A central red module contains communal areas for dining and relaxation, while blue modules provide accommodations, laboratories, offices, generators, an observation platform, and many other facilities. Remote scientific equipment, set up for long-term monitoring, is housed in a number of cabooses around the perimeter of the site, which also contains numerous aerials and arrays for studying atmospheric conditions and space weather.

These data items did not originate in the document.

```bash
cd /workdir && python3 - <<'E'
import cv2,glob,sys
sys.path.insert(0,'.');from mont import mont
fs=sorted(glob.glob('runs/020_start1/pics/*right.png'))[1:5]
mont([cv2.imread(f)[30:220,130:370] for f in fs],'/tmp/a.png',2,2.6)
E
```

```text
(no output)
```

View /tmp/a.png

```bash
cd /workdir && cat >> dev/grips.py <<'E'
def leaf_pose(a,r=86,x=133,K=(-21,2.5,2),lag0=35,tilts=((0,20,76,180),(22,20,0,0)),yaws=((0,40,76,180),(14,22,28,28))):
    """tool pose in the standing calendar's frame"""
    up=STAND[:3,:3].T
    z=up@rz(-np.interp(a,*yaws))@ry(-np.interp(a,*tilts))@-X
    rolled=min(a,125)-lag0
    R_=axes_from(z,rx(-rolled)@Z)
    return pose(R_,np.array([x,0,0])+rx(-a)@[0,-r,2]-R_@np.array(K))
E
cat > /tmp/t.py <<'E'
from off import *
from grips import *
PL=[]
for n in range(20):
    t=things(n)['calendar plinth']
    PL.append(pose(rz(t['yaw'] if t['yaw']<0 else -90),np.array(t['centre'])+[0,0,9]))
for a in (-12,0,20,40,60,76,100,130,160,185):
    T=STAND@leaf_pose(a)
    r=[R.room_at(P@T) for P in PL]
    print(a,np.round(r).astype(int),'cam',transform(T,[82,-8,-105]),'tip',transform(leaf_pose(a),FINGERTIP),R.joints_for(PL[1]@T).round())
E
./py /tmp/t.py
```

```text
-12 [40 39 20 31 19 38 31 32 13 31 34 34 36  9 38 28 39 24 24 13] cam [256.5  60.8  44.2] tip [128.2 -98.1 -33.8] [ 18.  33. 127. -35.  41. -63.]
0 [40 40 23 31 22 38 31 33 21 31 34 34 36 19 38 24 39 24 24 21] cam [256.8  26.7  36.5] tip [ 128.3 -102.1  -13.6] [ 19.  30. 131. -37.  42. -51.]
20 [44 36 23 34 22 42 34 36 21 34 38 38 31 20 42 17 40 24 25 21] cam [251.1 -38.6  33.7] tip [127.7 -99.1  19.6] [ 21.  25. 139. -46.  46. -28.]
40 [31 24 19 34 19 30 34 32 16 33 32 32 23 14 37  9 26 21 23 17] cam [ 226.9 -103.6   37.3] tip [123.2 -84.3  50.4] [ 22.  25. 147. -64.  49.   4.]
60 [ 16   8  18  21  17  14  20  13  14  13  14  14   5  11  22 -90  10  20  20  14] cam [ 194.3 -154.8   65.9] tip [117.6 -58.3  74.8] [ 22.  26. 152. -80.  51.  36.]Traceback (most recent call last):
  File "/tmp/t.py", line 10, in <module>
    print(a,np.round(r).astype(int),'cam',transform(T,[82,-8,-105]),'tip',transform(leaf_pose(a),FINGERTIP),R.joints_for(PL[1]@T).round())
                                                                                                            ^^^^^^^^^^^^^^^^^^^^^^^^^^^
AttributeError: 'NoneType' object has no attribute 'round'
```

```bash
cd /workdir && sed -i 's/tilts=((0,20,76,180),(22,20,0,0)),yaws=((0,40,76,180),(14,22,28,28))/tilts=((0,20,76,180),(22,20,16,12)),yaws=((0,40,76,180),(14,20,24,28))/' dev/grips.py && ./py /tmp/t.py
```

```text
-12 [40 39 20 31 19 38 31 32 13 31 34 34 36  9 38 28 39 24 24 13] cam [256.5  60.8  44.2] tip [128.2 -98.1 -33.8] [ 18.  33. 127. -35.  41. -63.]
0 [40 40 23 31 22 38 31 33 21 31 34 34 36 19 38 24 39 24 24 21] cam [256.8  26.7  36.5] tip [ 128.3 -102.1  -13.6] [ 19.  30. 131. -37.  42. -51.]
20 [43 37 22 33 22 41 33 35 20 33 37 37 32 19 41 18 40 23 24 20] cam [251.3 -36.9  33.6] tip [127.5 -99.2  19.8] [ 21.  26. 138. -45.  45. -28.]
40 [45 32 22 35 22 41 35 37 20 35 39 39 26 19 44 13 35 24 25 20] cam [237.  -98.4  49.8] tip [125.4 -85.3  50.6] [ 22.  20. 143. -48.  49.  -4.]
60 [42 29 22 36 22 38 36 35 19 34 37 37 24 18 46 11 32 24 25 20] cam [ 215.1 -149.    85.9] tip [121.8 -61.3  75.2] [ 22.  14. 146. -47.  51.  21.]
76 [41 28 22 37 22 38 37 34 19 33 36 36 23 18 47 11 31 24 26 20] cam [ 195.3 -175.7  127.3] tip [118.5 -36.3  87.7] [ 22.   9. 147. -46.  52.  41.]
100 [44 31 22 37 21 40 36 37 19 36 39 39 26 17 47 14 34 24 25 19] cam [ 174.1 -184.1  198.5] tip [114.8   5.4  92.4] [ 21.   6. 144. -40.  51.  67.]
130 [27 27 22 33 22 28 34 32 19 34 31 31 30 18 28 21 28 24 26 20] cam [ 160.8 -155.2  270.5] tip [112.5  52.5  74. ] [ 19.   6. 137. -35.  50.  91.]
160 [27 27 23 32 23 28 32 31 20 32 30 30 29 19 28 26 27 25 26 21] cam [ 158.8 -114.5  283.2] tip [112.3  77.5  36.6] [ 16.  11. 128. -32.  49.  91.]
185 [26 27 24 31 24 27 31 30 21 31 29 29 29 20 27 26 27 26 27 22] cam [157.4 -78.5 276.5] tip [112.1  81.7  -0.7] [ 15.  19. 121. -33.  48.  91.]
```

Halley VI is packed with inventions, innovations, and technologies transferred from other industries, including a prefabricated integrated building envelope composed of 9-inch-thick closed-cell polyisocyanurate foam insulation to help to keep the extreme cold out; translucent glazing using nanogel technologies developed in the aerospace industry; and an aerodynamic design to improve snow management. The building is highly energy efficient and has a low environmental impact. All waste is treated for disposal or recycling on site, so that no physical waste whatsoever is left on the pristine Antarctic snowscape.

Wrote the OCEA jurors: “Probably the most innovative project of all the [OCEA] entries, the Halley VI Antarctic Research Station provides a living environment that must function in the most extreme of weather conditions. The ability to move the station with just two people in a week’s time makes it truly an amazing project when considering its size. In terms of sheer wow factor, this project is a winner. This project is really unique, includes some interesting innovations – such as the hydraulic legs on skis that can lift the building out of drifts of snow – and was built under very difficult conditions. [It] includes a number of novel energy efficiency features.

“This impressive structural achievement, which has been deemed a ‘once in a lifetime project,’ sets out to establish a place for important science research in one of the world’s most punishing terrains. Merging sophisticated logistical planning with high-end engineering, the project’s vast campus spatially accommodates renowned scientists and thinkers [so they can better] analyze relevant and urgent changes in nature. Worth noting, the structure includes self-contained sewage treatment, water systems and combined heat and power generation. The complex also includes a workshop, a vehicle garage, storage units, and an accommodation module. The research conducted here could result in lasting advancements.”

Established by ASCE in 1960, the OCEA award annually recognizes a project that makes a significant contribution to both the civil engineering profession and society as a whole.